From my point of view, the key to the Lubitz case isn’t his suicidal impulse, not even his previous depressive episodes, but a psychopathic disorder associated, as everything indicates, to a bipolar or manic depressive profile. On one hand, this implies a total lack of empathy (nobody cares), and on the other, a feeling of superiority, exacerbated in the manic phase: to be God, the power of life and death. Immolation at a peak, with a defenceless retinue of 149 people, 149 lives in his hands. Including the captain, the superior he would never be.
To be God.

“One day, everybody will know my name, and they will keep it in their memory”. It is difficult to find a bigger expression of arrogance, grandiloquence and the feeling of “righteousness” which are traditional characteristics of psychopathy, and not of clinical depression.

A suicidal person doesn’t want to kill himself. He wants to die. And he certainly does not want to carry humanity with him, neither he considers his disappearance as a feat to be remembered. He just wants to put an end to a life he can no longer stand. His own.

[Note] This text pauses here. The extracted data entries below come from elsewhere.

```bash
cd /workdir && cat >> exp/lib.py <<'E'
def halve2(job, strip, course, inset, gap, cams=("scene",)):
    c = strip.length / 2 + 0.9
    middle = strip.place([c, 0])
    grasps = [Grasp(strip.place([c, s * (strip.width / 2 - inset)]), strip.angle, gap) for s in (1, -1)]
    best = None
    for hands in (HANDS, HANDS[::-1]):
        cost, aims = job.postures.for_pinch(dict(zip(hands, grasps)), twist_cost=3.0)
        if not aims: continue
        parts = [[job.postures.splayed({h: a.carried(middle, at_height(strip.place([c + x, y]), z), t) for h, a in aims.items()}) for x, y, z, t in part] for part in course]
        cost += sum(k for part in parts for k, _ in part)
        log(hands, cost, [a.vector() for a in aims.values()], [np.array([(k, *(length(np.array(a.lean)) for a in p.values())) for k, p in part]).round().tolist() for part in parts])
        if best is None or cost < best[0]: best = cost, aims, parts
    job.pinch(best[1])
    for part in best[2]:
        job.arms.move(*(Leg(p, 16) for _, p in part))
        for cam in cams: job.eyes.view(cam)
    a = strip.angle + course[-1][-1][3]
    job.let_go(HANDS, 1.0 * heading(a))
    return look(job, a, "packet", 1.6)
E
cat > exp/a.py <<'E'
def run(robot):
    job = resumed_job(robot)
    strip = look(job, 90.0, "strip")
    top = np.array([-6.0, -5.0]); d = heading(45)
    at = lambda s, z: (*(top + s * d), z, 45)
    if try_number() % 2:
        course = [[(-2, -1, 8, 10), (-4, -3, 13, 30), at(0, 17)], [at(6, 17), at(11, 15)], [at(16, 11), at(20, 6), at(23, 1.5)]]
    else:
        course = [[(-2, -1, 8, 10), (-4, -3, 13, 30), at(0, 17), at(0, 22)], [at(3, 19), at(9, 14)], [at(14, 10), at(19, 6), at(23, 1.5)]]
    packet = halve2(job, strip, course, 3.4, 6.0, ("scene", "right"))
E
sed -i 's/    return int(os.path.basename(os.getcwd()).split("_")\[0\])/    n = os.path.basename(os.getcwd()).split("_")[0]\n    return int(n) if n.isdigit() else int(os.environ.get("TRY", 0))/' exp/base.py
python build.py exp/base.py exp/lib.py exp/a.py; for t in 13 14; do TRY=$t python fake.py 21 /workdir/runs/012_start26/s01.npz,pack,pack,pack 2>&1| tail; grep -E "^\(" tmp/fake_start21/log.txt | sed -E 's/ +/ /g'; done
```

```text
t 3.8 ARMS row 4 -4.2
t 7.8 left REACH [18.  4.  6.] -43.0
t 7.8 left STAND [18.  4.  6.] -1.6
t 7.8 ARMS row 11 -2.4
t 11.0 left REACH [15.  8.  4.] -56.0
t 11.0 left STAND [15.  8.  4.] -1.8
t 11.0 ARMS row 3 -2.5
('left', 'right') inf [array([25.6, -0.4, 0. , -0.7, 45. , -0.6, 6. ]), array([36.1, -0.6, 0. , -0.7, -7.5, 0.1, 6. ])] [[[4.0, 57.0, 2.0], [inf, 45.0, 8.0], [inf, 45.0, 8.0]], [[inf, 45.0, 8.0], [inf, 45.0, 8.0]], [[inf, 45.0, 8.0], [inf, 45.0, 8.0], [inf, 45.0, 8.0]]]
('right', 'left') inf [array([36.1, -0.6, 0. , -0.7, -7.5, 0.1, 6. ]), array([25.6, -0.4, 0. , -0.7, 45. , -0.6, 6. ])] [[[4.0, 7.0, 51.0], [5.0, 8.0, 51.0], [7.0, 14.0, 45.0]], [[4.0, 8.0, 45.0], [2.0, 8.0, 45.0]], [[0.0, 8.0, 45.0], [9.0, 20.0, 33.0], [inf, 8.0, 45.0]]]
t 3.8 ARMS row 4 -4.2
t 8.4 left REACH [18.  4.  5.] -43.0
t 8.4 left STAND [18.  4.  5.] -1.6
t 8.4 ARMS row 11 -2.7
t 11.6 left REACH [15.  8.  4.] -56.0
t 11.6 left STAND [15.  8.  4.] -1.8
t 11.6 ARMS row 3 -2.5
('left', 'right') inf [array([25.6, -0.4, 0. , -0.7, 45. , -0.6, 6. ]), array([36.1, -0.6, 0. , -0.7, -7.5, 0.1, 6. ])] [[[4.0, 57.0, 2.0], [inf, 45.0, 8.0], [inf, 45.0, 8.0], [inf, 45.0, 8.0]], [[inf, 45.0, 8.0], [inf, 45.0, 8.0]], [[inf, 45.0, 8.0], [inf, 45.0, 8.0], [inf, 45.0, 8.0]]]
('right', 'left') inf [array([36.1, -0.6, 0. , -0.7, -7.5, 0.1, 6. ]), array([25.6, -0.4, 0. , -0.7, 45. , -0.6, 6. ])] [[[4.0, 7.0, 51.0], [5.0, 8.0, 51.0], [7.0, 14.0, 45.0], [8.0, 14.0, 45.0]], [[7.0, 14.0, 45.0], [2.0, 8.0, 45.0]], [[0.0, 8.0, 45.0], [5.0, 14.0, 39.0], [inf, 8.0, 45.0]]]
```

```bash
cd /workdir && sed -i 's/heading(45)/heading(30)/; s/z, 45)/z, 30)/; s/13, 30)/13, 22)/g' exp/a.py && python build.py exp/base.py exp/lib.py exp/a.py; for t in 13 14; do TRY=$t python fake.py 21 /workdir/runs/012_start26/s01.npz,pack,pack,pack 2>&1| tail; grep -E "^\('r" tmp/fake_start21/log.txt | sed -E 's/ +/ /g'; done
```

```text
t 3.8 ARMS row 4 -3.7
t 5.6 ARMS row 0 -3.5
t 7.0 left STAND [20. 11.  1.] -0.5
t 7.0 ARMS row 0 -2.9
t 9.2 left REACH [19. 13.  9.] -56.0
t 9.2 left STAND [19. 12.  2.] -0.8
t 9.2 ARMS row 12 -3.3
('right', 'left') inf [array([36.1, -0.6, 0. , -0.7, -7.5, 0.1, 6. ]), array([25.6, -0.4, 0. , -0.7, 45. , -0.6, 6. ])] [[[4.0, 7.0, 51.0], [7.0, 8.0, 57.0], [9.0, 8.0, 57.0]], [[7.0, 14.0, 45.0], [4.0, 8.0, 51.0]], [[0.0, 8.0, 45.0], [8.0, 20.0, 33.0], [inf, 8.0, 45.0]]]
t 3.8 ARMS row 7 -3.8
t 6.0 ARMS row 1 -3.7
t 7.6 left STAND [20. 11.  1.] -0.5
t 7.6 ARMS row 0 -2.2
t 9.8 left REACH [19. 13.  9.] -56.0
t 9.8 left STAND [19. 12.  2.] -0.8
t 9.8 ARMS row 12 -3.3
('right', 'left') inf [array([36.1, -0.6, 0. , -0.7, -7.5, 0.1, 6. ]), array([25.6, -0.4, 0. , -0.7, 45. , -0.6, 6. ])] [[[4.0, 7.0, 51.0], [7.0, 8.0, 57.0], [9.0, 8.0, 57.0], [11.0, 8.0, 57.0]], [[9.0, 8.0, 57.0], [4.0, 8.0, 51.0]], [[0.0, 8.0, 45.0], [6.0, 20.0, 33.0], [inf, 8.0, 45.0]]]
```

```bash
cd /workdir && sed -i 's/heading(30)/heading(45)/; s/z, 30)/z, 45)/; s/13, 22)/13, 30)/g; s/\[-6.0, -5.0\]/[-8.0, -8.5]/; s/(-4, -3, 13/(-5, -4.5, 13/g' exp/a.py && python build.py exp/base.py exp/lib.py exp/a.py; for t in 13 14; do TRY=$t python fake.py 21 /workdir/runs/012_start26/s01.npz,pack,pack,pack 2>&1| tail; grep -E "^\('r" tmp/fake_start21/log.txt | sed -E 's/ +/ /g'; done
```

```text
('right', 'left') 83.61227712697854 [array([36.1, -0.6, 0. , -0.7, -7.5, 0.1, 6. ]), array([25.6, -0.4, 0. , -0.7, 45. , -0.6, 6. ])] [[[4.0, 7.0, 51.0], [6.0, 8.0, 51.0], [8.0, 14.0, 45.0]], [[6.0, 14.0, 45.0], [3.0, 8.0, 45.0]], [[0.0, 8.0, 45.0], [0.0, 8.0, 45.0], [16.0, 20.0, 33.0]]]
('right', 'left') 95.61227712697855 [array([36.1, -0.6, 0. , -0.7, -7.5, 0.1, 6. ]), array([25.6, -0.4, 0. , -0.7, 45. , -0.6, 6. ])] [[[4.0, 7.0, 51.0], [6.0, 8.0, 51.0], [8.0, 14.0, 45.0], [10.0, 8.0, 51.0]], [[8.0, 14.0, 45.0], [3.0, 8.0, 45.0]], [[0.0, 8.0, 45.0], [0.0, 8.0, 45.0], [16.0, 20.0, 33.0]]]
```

Psychiatric disorders are detectable, diagnosable and treatable. But we have to acknowledge their existence and assume they are adequately tackled as an indispensable condition for a healthy society. The validation of the state of our mental health has to be as common, normalised and accepted as the state of our cardiac or respiratory health. As our cholesterol or blood pressure levels. Or as our visual acuity or our motor skills.

And of course, nobody holding responsibilities over the integrity of citizens can be exempt to the evaluation of his health from this comprehensive point of view. Neither a surgeon, nor a firefighter or a taxi driver. Neither a policeman, nor a teacher or a judge. Neither a president, nor a mayor nor a councilman.
Neither a pilot.

Because there is nothing closer to a devil than he who believes is God.